Uno de los leguleyos consiguió levantarse y salió tambaleándose detrás de Stefan. Cosmo movió el cañón de la vara y la mira del ojo se movió en consonancia. Centró la cruz de la mira en la cabeza del leguleyo y luego se acordó del consejo de Stefan y levantó la mira poco más de medio metro.
—¡Eh, tú! —le gritó el abogado a Stefan, y entonces Cosmo disparó.
Una bala salió propulsada del cañón e hizo impacto entre los omóplatos del hombre. Del pequeño proyectil estalló un mar de porquería que paralizó al hombre en el suelo de la fábrica.
Stefan siguió con su carrera, deshaciéndose a tiros de los Parásitos que se interponían en su camino. Las esferas de color azul subían flotando al techo como si fueran los globos de una fiesta. Iba directo hacia un tanque de asalto, pero ¿por qué? ¿Qué se proponía?
No había tiempo para preguntas, y mucho menos para respuestas. Dos leguleyos más se habían fijado en Stefan y se habían descolgado de sus paracaídas para, después de desenfundar sus armas, prepararse para disparar.
Cosmo apuntó y abrió fuego. Demasiado bajo. Las balas se desparramaron por todo el suelo. Medio metro más arriba de la cabeza. Concentración, concentración.
Disparó de nuevo, dos disparos en una rápida sucesión. La vara dio un salto en sus brazos y los leguleyos se sorprendieron enredados en una pegajosa manta de celofán.

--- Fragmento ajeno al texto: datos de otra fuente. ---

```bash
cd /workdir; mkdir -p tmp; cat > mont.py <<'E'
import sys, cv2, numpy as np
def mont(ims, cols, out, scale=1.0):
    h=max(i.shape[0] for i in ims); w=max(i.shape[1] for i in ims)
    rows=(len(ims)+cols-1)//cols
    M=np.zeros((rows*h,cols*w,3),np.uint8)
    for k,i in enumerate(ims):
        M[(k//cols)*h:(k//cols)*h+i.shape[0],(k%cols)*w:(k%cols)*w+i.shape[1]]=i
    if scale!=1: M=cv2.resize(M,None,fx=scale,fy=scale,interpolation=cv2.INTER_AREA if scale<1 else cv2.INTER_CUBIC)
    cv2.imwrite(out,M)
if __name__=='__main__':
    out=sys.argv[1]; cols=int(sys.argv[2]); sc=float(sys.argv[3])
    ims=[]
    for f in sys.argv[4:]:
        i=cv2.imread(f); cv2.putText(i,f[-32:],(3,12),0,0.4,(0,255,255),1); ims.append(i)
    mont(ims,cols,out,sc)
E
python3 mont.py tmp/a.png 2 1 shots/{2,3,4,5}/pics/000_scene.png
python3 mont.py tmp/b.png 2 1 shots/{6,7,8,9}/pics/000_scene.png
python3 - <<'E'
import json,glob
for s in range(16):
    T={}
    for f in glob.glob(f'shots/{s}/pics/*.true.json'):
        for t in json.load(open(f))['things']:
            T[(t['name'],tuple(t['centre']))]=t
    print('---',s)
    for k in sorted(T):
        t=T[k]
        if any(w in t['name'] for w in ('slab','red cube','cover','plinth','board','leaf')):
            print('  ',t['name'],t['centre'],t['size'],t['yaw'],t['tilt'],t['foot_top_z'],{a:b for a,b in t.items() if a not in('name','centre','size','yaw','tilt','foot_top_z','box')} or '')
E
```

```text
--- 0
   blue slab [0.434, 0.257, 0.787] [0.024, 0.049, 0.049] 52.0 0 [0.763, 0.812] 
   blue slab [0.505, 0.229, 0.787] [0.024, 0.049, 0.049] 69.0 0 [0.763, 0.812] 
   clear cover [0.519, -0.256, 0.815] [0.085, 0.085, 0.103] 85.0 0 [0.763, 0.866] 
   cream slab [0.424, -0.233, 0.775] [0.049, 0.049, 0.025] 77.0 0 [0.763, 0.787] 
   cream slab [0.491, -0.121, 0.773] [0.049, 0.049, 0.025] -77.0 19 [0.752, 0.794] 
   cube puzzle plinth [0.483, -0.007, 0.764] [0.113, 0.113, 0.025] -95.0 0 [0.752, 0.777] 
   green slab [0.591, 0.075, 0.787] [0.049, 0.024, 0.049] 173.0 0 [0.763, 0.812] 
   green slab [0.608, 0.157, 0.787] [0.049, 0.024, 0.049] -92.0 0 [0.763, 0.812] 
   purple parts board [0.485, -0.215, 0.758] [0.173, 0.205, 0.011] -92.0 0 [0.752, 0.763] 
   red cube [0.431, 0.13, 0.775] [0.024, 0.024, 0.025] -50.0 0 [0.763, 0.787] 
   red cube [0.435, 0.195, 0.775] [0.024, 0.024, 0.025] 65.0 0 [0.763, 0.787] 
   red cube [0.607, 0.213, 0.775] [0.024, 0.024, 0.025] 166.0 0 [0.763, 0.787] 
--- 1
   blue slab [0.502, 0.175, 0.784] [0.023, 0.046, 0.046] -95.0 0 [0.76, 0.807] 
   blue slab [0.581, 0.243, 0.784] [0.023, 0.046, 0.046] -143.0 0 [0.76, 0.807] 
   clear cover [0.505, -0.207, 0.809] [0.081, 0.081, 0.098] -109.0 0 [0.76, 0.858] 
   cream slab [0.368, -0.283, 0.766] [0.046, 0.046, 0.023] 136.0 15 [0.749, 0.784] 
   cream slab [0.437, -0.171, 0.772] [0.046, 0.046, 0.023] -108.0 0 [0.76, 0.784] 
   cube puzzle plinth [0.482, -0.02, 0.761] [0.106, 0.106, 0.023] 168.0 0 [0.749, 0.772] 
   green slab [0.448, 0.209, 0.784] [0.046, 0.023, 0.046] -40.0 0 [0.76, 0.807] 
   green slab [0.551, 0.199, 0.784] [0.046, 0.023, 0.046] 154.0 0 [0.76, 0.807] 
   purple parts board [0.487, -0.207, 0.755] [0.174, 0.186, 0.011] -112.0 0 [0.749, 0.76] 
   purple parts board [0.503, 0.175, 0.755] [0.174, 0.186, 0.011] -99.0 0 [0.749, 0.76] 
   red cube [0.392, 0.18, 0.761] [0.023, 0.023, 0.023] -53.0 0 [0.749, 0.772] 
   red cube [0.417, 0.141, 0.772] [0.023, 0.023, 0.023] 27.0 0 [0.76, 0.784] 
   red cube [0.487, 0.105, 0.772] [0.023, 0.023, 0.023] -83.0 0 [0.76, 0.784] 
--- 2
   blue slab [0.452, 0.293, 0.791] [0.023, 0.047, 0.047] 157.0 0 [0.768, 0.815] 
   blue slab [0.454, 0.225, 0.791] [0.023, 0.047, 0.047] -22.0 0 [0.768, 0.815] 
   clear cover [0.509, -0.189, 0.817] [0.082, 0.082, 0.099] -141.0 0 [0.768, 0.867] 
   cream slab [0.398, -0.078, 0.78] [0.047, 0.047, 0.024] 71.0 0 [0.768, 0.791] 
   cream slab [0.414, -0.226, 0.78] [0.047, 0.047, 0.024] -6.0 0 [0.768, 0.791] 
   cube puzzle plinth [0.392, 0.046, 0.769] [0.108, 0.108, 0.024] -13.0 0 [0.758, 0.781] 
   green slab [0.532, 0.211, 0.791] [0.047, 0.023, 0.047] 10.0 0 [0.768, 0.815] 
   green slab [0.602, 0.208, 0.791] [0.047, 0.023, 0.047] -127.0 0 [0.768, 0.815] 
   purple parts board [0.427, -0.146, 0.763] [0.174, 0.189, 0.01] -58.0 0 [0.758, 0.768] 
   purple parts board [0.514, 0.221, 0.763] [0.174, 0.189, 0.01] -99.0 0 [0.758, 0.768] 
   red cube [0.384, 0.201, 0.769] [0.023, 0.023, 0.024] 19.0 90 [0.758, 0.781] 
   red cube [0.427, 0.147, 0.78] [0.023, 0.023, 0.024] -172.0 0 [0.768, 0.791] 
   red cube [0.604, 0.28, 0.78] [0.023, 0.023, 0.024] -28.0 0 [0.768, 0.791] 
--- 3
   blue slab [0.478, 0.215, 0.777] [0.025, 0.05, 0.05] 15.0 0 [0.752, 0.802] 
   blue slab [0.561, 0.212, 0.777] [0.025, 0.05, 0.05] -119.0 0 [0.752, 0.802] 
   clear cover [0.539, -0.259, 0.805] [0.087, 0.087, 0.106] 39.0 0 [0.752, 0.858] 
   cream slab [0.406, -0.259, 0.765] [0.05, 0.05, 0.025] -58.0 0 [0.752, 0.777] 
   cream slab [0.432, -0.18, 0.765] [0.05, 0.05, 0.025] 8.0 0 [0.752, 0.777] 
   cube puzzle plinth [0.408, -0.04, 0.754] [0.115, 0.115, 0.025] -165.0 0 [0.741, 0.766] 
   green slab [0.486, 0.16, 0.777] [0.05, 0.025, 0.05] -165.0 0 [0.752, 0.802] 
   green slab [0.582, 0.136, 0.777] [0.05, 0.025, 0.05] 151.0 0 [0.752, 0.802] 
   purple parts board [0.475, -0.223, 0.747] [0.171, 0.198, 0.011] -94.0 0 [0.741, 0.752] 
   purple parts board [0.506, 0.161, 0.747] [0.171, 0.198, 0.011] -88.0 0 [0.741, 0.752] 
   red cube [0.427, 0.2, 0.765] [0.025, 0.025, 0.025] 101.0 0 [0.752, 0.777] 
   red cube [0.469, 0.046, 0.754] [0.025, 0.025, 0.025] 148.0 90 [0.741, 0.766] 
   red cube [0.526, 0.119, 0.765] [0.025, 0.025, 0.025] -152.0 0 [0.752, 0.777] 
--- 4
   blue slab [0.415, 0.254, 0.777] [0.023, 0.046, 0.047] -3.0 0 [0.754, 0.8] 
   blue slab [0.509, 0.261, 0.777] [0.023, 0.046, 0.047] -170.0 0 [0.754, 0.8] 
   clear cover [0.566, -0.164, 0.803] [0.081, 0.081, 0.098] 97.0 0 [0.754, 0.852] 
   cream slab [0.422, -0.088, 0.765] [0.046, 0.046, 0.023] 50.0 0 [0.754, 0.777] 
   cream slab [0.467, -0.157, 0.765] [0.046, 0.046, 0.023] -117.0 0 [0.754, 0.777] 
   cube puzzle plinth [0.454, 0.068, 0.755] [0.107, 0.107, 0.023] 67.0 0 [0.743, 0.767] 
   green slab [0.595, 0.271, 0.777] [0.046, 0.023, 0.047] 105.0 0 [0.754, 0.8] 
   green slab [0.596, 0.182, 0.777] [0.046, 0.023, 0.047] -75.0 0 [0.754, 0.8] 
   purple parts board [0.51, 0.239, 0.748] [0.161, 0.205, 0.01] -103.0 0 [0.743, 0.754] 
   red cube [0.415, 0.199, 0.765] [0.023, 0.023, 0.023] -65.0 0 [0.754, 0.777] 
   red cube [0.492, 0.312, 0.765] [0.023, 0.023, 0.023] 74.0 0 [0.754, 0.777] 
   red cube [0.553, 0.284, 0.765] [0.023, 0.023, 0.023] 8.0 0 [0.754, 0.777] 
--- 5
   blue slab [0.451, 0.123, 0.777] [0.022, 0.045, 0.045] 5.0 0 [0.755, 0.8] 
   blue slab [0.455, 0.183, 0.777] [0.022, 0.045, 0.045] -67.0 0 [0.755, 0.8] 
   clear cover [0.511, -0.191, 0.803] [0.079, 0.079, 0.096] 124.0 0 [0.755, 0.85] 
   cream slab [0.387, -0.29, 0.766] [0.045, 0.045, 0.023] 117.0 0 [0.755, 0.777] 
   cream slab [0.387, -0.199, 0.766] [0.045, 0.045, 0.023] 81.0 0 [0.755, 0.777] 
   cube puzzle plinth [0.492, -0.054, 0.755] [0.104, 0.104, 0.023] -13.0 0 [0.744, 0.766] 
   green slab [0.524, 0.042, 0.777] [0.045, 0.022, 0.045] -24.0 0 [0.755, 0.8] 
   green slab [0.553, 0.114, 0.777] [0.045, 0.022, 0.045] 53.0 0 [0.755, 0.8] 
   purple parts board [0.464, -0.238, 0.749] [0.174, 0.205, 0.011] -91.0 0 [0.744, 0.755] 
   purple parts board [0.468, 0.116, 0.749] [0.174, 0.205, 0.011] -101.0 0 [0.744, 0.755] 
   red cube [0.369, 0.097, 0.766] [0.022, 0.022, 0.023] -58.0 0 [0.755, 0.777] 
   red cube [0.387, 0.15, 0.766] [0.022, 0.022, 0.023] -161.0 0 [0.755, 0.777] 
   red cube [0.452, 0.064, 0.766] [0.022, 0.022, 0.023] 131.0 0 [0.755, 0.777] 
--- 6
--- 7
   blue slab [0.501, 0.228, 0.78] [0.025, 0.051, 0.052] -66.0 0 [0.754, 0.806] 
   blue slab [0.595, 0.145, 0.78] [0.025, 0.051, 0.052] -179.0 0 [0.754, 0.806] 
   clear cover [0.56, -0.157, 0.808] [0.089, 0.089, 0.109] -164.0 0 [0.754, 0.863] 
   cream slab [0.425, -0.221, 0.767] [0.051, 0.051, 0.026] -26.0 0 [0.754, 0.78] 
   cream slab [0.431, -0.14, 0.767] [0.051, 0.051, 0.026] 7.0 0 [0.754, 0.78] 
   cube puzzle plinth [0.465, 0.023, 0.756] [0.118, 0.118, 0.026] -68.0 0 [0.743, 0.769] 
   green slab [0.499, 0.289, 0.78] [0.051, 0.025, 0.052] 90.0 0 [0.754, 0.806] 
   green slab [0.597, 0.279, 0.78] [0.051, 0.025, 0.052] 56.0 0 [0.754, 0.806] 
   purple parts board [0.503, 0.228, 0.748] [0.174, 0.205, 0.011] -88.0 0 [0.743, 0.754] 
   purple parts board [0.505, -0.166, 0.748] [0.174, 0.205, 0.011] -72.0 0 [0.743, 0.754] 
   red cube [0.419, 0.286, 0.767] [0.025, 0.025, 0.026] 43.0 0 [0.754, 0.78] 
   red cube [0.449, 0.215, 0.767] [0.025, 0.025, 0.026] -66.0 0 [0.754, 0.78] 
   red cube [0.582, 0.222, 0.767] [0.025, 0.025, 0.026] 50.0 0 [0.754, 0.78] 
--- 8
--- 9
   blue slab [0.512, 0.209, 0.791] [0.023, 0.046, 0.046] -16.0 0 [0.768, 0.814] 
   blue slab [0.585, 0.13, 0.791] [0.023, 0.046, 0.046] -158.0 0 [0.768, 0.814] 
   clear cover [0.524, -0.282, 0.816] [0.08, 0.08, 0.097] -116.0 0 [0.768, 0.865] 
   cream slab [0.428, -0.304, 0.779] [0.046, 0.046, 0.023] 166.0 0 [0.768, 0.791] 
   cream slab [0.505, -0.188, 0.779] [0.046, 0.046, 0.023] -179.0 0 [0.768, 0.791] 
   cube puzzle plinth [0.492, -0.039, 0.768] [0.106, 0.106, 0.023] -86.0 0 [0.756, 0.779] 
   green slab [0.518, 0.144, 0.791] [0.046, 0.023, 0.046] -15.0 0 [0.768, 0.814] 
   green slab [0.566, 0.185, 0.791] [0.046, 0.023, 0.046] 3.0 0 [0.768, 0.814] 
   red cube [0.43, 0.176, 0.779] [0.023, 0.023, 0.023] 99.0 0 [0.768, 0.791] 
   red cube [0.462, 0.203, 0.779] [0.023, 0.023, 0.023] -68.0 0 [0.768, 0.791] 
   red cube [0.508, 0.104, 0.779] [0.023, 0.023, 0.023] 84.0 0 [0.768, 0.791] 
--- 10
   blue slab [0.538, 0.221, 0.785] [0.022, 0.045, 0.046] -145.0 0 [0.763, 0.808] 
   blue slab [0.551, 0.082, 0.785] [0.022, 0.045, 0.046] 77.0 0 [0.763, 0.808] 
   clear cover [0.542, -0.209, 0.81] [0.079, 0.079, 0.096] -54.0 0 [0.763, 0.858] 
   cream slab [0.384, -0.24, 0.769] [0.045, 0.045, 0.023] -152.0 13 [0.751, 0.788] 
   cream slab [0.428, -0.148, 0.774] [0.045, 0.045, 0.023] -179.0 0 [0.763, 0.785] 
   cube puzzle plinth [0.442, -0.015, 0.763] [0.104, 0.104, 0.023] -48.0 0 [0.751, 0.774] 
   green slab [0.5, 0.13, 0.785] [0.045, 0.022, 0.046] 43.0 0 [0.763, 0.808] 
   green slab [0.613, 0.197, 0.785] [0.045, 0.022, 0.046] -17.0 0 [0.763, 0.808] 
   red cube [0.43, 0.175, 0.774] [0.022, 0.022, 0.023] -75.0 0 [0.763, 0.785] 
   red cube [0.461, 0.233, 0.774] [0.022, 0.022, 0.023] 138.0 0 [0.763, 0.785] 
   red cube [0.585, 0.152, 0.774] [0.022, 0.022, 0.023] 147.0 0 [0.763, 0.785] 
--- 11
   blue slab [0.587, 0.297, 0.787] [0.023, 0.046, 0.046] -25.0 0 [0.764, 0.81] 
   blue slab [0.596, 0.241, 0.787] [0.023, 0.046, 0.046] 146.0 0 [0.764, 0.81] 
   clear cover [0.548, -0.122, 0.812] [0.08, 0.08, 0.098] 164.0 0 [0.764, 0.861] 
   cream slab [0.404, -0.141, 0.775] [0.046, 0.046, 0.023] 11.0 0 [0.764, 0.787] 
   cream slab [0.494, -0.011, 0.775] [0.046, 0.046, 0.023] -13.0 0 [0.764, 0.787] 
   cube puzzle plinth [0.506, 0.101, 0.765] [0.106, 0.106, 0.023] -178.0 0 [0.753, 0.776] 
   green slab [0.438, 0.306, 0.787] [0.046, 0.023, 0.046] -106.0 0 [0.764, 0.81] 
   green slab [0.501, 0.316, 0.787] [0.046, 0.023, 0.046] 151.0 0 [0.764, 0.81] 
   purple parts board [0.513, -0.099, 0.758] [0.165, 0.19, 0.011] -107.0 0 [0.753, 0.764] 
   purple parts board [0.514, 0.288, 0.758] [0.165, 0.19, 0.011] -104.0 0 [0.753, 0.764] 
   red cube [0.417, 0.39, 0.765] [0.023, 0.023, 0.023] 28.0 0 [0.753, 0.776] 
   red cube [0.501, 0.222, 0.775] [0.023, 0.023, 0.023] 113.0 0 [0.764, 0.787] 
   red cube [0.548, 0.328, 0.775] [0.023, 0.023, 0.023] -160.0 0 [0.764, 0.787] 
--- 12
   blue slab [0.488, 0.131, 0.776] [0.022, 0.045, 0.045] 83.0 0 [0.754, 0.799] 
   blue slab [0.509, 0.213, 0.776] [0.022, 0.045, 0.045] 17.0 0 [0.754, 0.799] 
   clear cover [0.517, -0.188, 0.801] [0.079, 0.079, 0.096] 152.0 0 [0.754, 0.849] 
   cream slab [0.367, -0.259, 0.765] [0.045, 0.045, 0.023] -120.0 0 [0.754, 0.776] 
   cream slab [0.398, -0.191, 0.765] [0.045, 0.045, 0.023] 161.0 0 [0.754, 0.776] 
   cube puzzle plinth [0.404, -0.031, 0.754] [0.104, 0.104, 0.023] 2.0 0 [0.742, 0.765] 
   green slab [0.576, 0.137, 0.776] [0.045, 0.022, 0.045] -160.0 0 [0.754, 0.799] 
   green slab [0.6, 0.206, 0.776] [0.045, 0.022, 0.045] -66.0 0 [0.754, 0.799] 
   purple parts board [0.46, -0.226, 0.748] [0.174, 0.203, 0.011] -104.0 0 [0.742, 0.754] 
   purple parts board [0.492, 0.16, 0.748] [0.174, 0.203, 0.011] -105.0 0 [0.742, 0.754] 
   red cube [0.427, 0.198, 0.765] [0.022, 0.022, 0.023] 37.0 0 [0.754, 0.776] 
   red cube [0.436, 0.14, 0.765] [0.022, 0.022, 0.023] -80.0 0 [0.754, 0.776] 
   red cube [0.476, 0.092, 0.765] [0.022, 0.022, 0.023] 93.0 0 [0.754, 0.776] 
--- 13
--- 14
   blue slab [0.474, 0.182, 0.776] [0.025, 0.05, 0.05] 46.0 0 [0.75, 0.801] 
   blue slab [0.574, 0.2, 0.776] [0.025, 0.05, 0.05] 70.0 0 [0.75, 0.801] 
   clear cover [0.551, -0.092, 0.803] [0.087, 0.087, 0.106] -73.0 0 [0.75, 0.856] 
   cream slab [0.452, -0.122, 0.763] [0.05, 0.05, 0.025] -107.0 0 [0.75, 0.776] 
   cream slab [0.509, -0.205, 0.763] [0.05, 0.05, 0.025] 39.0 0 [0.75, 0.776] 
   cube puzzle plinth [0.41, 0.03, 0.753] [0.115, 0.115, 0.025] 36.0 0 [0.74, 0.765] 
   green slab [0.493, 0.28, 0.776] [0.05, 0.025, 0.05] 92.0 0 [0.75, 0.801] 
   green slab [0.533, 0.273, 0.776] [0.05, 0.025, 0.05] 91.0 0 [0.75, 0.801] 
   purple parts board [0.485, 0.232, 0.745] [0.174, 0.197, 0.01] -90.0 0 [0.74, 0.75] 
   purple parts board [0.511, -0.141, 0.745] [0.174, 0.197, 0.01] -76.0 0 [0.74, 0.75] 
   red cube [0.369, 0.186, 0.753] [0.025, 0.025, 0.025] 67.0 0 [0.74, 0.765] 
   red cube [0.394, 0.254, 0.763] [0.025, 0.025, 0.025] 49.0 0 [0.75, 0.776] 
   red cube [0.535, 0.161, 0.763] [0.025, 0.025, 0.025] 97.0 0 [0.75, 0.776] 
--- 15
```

Uno a la izquierda. Un poco más abajo. El leguleyo descerrajó una bala que fue a hundirse entre los omóplatos de Stefan y lo empujó hacia delante tres pasos tambaleantes. Cosmo no podía apartar los ojos del Sobrenaturalista. La experiencia lo salvó. Stefan se quitó el abrigo y, en cuestión de segundos, la prenda quedó más prieta que una pelota de fútbol.